Mr Griffin achieved his long-term ambition of being elected to Brussels after scraping through to take the last of eight seats for the North East. Both men will be entitled to about £310,000 in annual funding, including an £80,443 salary, a staff budget of up to £182,000 and £40,000 for office expenses. But the British National Party (BNP) could also unlock a share of the £22.8m allowance that is given to parliamentary groups if it can find at least 25 fellow MEPs from seven member states willing to form a bloc within the European Parliament.

Being part of a group is crucial in terms of power as it entitles members to EU funding, a party office, administrative staff and, crucially, the right to vote in committees which are the nerve centre of the Parliament.

A parliamentary group is also entitled to up to £5m of extra funding over the next five-year term.

A number of far-right groups have secured seats in the European Parliament, many of whom hold outwardly racist or neo-fascist policies. Prior to the European elections, high-ranking members of the BNP had attended rallies held by neo-Nazis in both Italy and Hungary.

Simon Darby, the deputy chairman of the BNP, said Mr Griffin would begin looking for groups with which the party could form alliances.

"In the long term it would be to our advantage [to form a bloc]," he said. "Whether we will find people with enough in common I don't know, we'll have to wait for the dust to settle."

Mr Darby, who failed to win an MEP seat in the West Midlands, which had been considered one of the BNP's strongest areas, declined to specify which groups the party was talking to but he said they would look to form an alliance with France's far–right National Front. He added: "We believe in talking to people even if they have different views to our own."

In the run up to the European elections, senior BNP leaders including Mr Griffin and Mr Darby went on a series of trips to Europe to meet with fellow far-right activists.

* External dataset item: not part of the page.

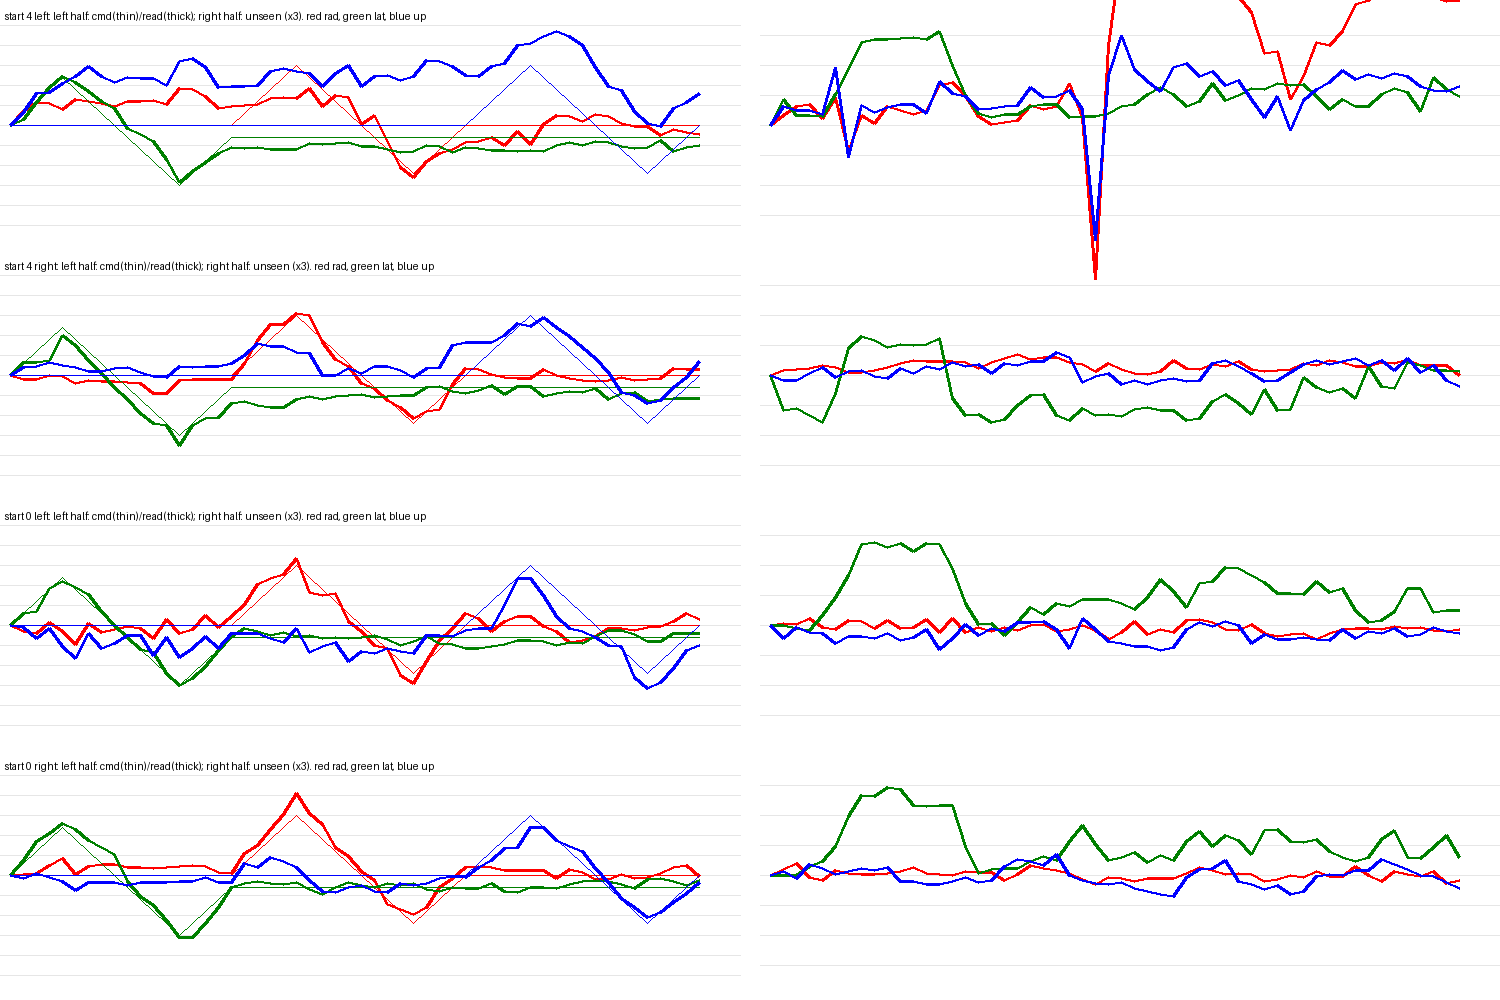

In April, Mr Darby was welcomed with fascist salutes by members of the Italian nationalist Forza Nuova party during a trip to Milan. Headed by Roberto Fiore, a leading far-right Italian politician and a long-time friend of Mr Griffin, Forza Nuova campaigns for the expulsion of an estimated 150,000 Roma gypsies from Italy.

The BNP already has a relationship with Jobbik, a Hungarian party with its own civilian militia which won three of Hungary's 22 seats. Critics say its policies are overtly anti-Roma and anti–Semitic. Last October Mr Griffin spoke at a rally of more than 5,000 Jobbik supporters in Budapest. He has also met Jobbik activists in London.

A spokesperson for Searchlight, the anti-racism group, told The Independent that their activists would now go to Brussels to monitor the groups with which the BNP forms alliances.

"In the past the BNP have made efforts to keep their dealings with extremist parties across Europe very much under wraps," a spokesperson said. "Now those relationships will be under intense public scrutiny and we will be able to highlight the sort of company that the BNP keep."

Labour MEP for London Claude Moraesa said: "Fascists in the European Parliament where I sit have long wanted members from Britain to join this transnational group so for those reasons there is deep concern that we have now crossed that threshold."

A power base?

*57 councillors, three county councillors, one GLA member, two MEPs, 17,000 members, 65,000 callers to head office during election campaign, 30 full-time administrative staff, two million emails sent during campaign.